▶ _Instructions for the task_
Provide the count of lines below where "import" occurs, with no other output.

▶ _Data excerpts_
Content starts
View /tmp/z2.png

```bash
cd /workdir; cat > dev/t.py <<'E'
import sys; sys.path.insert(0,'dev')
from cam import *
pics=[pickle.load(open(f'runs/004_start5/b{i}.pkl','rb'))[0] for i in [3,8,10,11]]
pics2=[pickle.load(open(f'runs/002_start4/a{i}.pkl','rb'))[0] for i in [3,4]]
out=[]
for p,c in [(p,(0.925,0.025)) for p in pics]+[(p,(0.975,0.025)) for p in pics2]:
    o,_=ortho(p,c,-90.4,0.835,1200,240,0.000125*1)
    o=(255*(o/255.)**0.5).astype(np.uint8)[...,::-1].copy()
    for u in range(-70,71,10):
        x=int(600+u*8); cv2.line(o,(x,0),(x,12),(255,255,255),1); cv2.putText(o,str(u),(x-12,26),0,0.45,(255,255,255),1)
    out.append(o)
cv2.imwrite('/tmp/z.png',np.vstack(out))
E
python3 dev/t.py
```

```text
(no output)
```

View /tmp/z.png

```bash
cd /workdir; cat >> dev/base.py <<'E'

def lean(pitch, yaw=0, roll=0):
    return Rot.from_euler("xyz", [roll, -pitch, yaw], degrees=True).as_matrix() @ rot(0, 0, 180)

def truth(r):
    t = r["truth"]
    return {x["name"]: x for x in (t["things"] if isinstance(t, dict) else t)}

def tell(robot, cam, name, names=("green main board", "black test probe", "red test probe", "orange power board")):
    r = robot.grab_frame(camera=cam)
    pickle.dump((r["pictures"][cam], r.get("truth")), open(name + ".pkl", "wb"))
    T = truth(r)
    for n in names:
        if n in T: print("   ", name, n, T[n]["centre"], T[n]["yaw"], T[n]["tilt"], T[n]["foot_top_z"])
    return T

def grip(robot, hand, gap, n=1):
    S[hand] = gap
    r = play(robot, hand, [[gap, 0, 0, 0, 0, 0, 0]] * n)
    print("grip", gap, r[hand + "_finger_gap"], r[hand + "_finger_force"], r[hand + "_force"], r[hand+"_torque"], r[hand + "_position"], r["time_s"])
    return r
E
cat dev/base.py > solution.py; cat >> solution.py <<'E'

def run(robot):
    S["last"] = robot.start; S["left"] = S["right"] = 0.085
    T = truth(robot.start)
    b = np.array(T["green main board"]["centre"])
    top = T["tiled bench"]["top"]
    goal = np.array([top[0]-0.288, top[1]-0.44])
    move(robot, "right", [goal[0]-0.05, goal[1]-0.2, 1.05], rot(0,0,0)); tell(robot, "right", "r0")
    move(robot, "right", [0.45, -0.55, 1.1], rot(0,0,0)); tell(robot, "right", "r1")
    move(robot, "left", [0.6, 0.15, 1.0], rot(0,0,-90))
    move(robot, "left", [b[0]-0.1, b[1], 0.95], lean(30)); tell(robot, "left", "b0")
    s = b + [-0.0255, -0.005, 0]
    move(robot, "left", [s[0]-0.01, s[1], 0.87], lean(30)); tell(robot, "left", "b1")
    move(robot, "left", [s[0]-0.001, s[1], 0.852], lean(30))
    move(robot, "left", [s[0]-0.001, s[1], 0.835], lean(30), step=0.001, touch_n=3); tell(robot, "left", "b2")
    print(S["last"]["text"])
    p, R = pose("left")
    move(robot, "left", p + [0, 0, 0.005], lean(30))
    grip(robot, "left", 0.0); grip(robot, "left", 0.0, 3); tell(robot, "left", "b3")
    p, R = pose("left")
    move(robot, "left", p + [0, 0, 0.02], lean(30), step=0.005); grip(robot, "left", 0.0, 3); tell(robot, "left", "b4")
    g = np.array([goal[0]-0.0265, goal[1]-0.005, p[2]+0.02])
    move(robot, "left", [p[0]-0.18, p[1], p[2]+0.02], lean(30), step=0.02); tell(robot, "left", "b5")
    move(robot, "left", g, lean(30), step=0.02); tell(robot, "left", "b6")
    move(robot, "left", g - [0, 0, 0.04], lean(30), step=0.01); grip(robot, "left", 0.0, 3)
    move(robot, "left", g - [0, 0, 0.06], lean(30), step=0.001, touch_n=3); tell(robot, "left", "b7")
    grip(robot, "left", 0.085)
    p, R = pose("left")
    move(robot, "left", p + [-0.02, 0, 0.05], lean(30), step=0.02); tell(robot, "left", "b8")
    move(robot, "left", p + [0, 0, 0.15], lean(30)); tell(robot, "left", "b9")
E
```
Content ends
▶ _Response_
2